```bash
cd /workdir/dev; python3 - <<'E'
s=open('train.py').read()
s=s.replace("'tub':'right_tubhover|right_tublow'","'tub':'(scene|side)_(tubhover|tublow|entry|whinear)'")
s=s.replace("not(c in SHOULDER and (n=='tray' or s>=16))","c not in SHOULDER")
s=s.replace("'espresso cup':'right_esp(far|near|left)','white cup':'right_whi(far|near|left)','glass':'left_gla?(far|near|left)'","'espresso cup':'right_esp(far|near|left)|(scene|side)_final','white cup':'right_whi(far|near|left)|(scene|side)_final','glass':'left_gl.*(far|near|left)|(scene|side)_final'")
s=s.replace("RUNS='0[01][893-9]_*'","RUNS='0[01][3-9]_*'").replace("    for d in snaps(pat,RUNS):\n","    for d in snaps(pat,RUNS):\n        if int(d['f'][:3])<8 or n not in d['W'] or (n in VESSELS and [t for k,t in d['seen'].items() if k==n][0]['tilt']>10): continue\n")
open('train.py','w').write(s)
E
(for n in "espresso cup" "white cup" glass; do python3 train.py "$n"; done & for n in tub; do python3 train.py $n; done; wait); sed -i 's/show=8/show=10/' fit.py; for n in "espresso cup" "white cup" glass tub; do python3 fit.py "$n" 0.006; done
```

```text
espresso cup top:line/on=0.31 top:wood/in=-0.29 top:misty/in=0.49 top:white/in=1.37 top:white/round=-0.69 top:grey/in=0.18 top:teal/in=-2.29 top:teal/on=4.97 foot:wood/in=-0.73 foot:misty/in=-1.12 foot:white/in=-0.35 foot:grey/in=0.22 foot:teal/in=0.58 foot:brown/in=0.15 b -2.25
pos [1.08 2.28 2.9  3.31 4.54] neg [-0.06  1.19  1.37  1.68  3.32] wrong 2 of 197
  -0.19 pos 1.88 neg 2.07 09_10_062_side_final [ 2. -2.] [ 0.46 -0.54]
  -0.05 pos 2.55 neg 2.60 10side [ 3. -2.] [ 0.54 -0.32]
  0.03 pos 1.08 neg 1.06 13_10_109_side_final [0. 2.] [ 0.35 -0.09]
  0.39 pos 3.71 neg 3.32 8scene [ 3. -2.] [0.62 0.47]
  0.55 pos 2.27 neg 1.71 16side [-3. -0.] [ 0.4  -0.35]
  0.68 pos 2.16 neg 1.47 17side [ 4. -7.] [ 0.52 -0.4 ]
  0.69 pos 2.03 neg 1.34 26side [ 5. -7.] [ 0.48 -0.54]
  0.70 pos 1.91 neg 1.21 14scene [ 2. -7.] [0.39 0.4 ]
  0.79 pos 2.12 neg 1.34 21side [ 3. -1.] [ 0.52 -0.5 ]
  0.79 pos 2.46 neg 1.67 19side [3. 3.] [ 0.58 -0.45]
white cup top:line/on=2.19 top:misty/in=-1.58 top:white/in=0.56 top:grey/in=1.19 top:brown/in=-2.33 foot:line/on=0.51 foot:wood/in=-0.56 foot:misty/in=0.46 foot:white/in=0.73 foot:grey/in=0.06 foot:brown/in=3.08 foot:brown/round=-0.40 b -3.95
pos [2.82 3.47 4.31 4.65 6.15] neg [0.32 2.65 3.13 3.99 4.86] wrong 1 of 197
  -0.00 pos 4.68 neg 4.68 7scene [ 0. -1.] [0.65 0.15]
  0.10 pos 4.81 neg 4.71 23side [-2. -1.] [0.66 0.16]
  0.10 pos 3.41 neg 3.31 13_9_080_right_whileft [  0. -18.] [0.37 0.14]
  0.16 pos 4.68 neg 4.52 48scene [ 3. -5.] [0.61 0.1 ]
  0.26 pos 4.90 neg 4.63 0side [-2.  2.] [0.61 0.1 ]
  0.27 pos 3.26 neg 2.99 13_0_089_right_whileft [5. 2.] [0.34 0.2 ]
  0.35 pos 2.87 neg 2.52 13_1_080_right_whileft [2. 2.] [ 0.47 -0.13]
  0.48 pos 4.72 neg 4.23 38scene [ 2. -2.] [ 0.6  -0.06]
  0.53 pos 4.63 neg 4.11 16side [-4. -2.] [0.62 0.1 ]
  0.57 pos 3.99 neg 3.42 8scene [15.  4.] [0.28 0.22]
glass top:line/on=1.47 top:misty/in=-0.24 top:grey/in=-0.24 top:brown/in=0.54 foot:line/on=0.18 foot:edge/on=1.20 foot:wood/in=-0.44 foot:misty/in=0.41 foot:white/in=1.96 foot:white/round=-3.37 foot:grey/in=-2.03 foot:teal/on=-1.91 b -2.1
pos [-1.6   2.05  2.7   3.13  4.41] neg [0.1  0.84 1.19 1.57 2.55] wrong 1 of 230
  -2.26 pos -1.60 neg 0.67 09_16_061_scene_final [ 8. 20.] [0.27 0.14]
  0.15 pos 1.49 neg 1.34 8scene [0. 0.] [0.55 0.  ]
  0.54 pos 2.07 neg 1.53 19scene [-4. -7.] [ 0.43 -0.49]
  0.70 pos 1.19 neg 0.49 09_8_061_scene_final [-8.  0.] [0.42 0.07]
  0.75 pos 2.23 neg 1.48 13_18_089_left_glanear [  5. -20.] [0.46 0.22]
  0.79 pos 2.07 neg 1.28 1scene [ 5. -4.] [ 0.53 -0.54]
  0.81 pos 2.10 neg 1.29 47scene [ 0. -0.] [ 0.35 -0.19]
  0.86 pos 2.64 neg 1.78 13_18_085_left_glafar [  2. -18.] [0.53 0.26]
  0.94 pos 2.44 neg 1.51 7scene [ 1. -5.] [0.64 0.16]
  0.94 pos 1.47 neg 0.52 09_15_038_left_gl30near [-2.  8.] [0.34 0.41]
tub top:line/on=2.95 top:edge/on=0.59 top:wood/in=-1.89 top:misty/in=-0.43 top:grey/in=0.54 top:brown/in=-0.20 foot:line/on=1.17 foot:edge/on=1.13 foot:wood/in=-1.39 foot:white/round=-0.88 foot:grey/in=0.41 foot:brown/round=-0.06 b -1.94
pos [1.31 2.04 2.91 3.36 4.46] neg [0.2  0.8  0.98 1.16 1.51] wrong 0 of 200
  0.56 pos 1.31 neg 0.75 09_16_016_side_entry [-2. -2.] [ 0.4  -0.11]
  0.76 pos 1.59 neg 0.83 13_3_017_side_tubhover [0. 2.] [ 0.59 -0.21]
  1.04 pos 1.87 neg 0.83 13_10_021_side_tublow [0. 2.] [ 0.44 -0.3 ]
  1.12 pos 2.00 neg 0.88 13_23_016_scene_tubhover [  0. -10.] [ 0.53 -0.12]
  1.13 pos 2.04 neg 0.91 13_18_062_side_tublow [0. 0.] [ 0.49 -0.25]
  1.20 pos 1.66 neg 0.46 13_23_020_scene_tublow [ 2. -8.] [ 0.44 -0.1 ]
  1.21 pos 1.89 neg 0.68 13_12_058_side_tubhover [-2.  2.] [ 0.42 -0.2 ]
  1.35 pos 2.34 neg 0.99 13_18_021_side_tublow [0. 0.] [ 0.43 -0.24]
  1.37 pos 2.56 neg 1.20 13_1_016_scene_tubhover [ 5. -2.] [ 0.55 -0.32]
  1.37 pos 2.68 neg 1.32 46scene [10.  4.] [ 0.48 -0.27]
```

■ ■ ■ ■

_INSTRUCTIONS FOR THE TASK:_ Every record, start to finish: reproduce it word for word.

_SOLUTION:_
```bash
cd /workdir/dev; python3 - <<'E'
s=open('train.py').read()
s=s.replace("'tub':'right_tubhover|right_tublow'","'tub':'(scene|side)_(tubhover|tublow|entry|whinear)'")
s=s.replace("not(c in SHOULDER and (n=='tray' or s>=16))","c not in SHOULDER")
s=s.replace("'espresso cup':'right_esp(far|near|left)','white cup':'right_whi(far|near|left)','glass':'left_gla?(far|near|left)'","'espresso cup':'right_esp(far|near|left)|(scene|side)_final','white cup':'right_whi(far|near|left)|(scene|side)_final','glass':'left_gl.*(far|near|left)|(scene|side)_final'")
s=s.replace("RUNS='0[01][893-9]_*'","RUNS='0[01][3-9]_*'").replace("    for d in snaps(pat,RUNS):\n","    for d in snaps(pat,RUNS):\n        if int(d['f'][:3])<8 or n not in d['W'] or (n in VESSELS and [t for k,t in d['seen'].items() if k==n][0]['tilt']>10): continue\n")
open('train.py','w').write(s)
E
(for n in "espresso cup" "white cup" glass; do python3 train.py "$n"; done & for n in tub; do python3 train.py $n; done; wait); sed -i 's/show=8/show=10/' fit.py; for n in "espresso cup" "white cup" glass tub; do python3 fit.py "$n" 0.006; done
```

```text
espresso cup top:line/on=0.31 top:wood/in=-0.29 top:misty/in=0.49 top:white/in=1.37 top:white/round=-0.69 top:grey/in=0.18 top:teal/in=-2.29 top:teal/on=4.97 foot:wood/in=-0.73 foot:misty/in=-1.12 foot:white/in=-0.35 foot:grey/in=0.22 foot:teal/in=0.58 foot:brown/in=0.15 b -2.25
pos [1.08 2.28 2.9  3.31 4.54] neg [-0.06  1.19  1.37  1.68  3.32] wrong 2 of 197
  -0.19 pos 1.88 neg 2.07 09_10_062_side_final [ 2. -2.] [ 0.46 -0.54]
  -0.05 pos 2.55 neg 2.60 10side [ 3. -2.] [ 0.54 -0.32]
  0.03 pos 1.08 neg 1.06 13_10_109_side_final [0. 2.] [ 0.35 -0.09]
  0.39 pos 3.71 neg 3.32 8scene [ 3. -2.] [0.62 0.47]
  0.55 pos 2.27 neg 1.71 16side [-3. -0.] [ 0.4  -0.35]
  0.68 pos 2.16 neg 1.47 17side [ 4. -7.] [ 0.52 -0.4 ]
  0.69 pos 2.03 neg 1.34 26side [ 5. -7.] [ 0.48 -0.54]
  0.70 pos 1.91 neg 1.21 14scene [ 2. -7.] [0.39 0.4 ]
  0.79 pos 2.12 neg 1.34 21side [ 3. -1.] [ 0.52 -0.5 ]
  0.79 pos 2.46 neg 1.67 19side [3. 3.] [ 0.58 -0.45]
white cup top:line/on=2.19 top:misty/in=-1.58 top:white/in=0.56 top:grey/in=1.19 top:brown/in=-2.33 foot:line/on=0.51 foot:wood/in=-0.56 foot:misty/in=0.46 foot:white/in=0.73 foot:grey/in=0.06 foot:brown/in=3.08 foot:brown/round=-0.40 b -3.95
pos [2.82 3.47 4.31 4.65 6.15] neg [0.32 2.65 3.13 3.99 4.86] wrong 1 of 197
  -0.00 pos 4.68 neg 4.68 7scene [ 0. -1.] [0.65 0.15]
  0.10 pos 4.81 neg 4.71 23side [-2. -1.] [0.66 0.16]
  0.10 pos 3.41 neg 3.31 13_9_080_right_whileft [  0. -18.] [0.37 0.14]
  0.16 pos 4.68 neg 4.52 48scene [ 3. -5.] [0.61 0.1 ]
  0.26 pos 4.90 neg 4.63 0side [-2.  2.] [0.61 0.1 ]
  0.27 pos 3.26 neg 2.99 13_0_089_right_whileft [5. 2.] [0.34 0.2 ]
  0.35 pos 2.87 neg 2.52 13_1_080_right_whileft [2. 2.] [ 0.47 -0.13]
  0.48 pos 4.72 neg 4.23 38scene [ 2. -2.] [ 0.6  -0.06]
  0.53 pos 4.63 neg 4.11 16side [-4. -2.] [0.62 0.1 ]
  0.57 pos 3.99 neg 3.42 8scene [15.  4.] [0.28 0.22]
glass top:line/on=1.47 top:misty/in=-0.24 top:grey/in=-0.24 top:brown/in=0.54 foot:line/on=0.18 foot:edge/on=1.20 foot:wood/in=-0.44 foot:misty/in=0.41 foot:white/in=1.96 foot:white/round=-3.37 foot:grey/in=-2.03 foot:teal/on=-1.91 b -2.1
pos [-1.6   2.05  2.7   3.13  4.41] neg [0.1  0.84 1.19 1.57 2.55] wrong 1 of 230
  -2.26 pos -1.60 neg 0.67 09_16_061_scene_final [ 8. 20.] [0.27 0.14]
  0.15 pos 1.49 neg 1.34 8scene [0. 0.] [0.55 0.  ]
  0.54 pos 2.07 neg 1.53 19scene [-4. -7.] [ 0.43 -0.49]
  0.70 pos 1.19 neg 0.49 09_8_061_scene_final [-8.  0.] [0.42 0.07]
  0.75 pos 2.23 neg 1.48 13_18_089_left_glanear [  5. -20.] [0.46 0.22]
  0.79 pos 2.07 neg 1.28 1scene [ 5. -4.] [ 0.53 -0.54]
  0.81 pos 2.10 neg 1.29 47scene [ 0. -0.] [ 0.35 -0.19]
  0.86 pos 2.64 neg 1.78 13_18_085_left_glafar [  2. -18.] [0.53 0.26]
  0.94 pos 2.44 neg 1.51 7scene [ 1. -5.] [0.64 0.16]
  0.94 pos 1.47 neg 0.52 09_15_038_left_gl30near [-2.  8.] [0.34 0.41]
tub top:line/on=2.95 top:edge/on=0.59 top:wood/in=-1.89 top:misty/in=-0.43 top:grey/in=0.54 top:brown/in=-0.20 foot:line/on=1.17 foot:edge/on=1.13 foot:wood/in=-1.39 foot:white/round=-0.88 foot:grey/in=0.41 foot:brown/round=-0.06 b -1.94
pos [1.31 2.04 2.91 3.36 4.46] neg [0.2  0.8  0.98 1.16 1.51] wrong 0 of 200
  0.56 pos 1.31 neg 0.75 09_16_016_side_entry [-2. -2.] [ 0.4  -0.11]
  0.76 pos 1.59 neg 0.83 13_3_017_side_tubhover [0. 2.] [ 0.59 -0.21]
  1.04 pos 1.87 neg 0.83 13_10_021_side_tublow [0. 2.] [ 0.44 -0.3 ]
  1.12 pos 2.00 neg 0.88 13_23_016_scene_tubhover [  0. -10.] [ 0.53 -0.12]
  1.13 pos 2.04 neg 0.91 13_18_062_side_tublow [0. 0.] [ 0.49 -0.25]
  1.20 pos 1.66 neg 0.46 13_23_020_scene_tublow [ 2. -8.] [ 0.44 -0.1 ]
  1.21 pos 1.89 neg 0.68 13_12_058_side_tubhover [-2.  2.] [ 0.42 -0.2 ]
  1.35 pos 2.34 neg 0.99 13_18_021_side_tublow [0. 0.] [ 0.43 -0.24]
  1.37 pos 2.56 neg 1.20 13_1_016_scene_tubhover [ 5. -2.] [ 0.55 -0.32]
  1.37 pos 2.68 neg 1.32 46scene [10.  4.] [ 0.48 -0.27]
```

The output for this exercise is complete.